秦青吃着餛飩的動作慢了下來,思緒漸遠,從天梯上滑下的傷痛還歷歷在目,不過找到了雲兮,他還好好活着,那些傷痛又算的了什麼。她笑了一下:“都是無足輕重的事。”
遠處有煙花升起,燦爛一瞬。她望向煙花的方向,道:“小白,你知道麼,就算是傷痛也好,壞心情也好,都會如那些煙花一般消逝不見。”
“是嗎?”雲兮望着她,“其實我有時會想,過去到底在你身上發生過什麼,會讓你有這樣的感觸。”他轉頭又看向外面的煙花,“消逝的只會是悲傷的事麼?那些煙花如此之美,難道不是美好的事情短暫難留?”
“爲什麼要這麼悲觀呢?”秦青道,“無論發生什麼樣的事……就算是生死的事,也不代表沒有轉圜的餘地。”她看着雲兮的臉,猶帶深情,“永遠不言放棄。”
面前這位女子讓雲兮覺得有點特別,這俗世之中,每個人都沾滿塵埃,唯有她,緩步之間,清風徐來。

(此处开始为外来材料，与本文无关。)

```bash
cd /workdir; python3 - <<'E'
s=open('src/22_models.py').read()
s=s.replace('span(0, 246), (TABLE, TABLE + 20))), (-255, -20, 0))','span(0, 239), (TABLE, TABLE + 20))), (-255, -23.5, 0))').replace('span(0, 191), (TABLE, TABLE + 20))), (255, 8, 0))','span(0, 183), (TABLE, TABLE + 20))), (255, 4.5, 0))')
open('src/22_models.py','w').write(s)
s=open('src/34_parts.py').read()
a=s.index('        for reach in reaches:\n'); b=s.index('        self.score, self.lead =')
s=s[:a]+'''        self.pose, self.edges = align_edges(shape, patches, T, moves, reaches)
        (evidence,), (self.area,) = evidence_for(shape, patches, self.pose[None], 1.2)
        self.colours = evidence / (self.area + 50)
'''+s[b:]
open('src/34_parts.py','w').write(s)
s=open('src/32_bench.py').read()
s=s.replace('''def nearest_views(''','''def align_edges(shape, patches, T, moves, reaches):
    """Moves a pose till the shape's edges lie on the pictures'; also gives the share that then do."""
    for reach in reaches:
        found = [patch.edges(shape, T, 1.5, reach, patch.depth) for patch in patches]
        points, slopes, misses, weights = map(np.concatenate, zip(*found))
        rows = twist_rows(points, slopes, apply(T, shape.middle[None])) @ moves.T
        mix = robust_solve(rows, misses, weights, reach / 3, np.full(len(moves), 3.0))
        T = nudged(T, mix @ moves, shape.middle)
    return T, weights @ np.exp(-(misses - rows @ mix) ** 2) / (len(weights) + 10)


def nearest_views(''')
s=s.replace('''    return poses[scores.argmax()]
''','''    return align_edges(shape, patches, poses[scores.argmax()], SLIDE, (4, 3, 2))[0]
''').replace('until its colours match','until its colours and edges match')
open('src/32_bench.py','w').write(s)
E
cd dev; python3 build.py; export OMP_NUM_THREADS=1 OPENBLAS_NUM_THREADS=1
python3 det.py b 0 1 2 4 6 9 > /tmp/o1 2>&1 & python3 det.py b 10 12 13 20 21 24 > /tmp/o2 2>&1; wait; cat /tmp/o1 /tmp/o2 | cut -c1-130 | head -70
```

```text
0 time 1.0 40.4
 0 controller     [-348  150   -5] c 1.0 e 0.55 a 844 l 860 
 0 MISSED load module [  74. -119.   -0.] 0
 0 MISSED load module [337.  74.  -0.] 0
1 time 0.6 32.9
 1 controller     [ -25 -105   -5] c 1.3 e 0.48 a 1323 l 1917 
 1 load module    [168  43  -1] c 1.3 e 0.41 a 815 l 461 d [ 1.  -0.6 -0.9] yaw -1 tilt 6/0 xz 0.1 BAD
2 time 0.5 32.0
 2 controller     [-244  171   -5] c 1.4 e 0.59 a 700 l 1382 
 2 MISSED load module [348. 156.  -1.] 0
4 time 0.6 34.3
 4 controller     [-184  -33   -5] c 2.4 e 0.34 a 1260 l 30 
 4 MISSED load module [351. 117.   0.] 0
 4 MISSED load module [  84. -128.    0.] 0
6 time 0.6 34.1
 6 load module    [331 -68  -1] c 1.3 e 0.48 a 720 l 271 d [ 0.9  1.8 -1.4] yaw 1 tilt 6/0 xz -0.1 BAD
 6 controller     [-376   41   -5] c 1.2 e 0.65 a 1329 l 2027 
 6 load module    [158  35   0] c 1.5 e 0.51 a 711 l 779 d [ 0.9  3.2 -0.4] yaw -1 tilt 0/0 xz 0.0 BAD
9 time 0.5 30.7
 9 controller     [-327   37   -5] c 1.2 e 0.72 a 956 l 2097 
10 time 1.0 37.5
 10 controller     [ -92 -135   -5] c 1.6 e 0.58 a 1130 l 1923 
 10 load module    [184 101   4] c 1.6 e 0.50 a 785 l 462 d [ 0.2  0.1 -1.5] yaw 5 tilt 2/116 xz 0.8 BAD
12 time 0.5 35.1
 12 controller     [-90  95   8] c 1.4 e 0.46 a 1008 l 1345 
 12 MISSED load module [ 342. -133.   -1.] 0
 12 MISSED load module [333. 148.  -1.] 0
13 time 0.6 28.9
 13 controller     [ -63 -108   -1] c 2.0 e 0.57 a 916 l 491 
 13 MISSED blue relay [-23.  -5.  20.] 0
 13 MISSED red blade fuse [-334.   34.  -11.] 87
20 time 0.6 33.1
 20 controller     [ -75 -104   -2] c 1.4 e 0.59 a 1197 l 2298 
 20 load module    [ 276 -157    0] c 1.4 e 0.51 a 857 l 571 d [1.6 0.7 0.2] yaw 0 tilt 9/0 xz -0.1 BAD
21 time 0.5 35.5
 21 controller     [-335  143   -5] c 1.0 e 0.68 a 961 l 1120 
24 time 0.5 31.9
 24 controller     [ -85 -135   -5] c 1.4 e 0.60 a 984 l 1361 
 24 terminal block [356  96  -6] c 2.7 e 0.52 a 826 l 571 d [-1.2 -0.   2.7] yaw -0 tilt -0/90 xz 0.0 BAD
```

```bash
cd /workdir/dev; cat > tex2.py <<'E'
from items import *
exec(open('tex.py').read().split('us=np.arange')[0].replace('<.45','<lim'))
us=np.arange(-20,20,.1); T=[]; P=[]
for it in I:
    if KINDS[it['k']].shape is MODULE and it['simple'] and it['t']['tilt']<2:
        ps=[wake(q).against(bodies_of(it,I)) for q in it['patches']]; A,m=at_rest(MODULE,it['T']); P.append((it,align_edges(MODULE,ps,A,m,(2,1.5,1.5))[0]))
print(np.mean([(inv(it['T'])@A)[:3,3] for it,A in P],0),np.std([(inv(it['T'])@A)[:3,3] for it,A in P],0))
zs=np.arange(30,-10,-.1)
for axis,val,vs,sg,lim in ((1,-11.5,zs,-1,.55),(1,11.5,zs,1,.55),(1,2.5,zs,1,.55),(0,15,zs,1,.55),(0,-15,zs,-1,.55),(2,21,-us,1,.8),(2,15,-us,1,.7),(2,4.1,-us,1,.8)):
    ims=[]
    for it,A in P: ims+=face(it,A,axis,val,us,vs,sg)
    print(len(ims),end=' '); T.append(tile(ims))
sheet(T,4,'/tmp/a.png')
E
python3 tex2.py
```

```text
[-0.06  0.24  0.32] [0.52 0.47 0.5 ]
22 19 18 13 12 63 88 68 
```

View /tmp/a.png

回到府內的雲兮無法入眠,他輕輕拉開密道暗門走了進去。
“老師,您還沒睡?”雲兮看着坐在椅中的老者,有些吃驚。
“年紀大,睡的本來就少。倒是你,爲何輾轉難眠?”老者回過身來,每一絲皺紋裡都透着滄桑。
雲兮坐在老者對面的蒲墊上,邊給他敲着腿邊說出心中的疑慮:“老師,葉太師在臨安安插了人,這些人可以任由詔蘭調遣,我現在猜不透太師的目的是什麼,我與他平日素無來往,這次他無端端送來一個遠房表妹已經令我奇怪,現在似乎還有隱衛在身邊,我擔心他會否是衝着老師您來的?”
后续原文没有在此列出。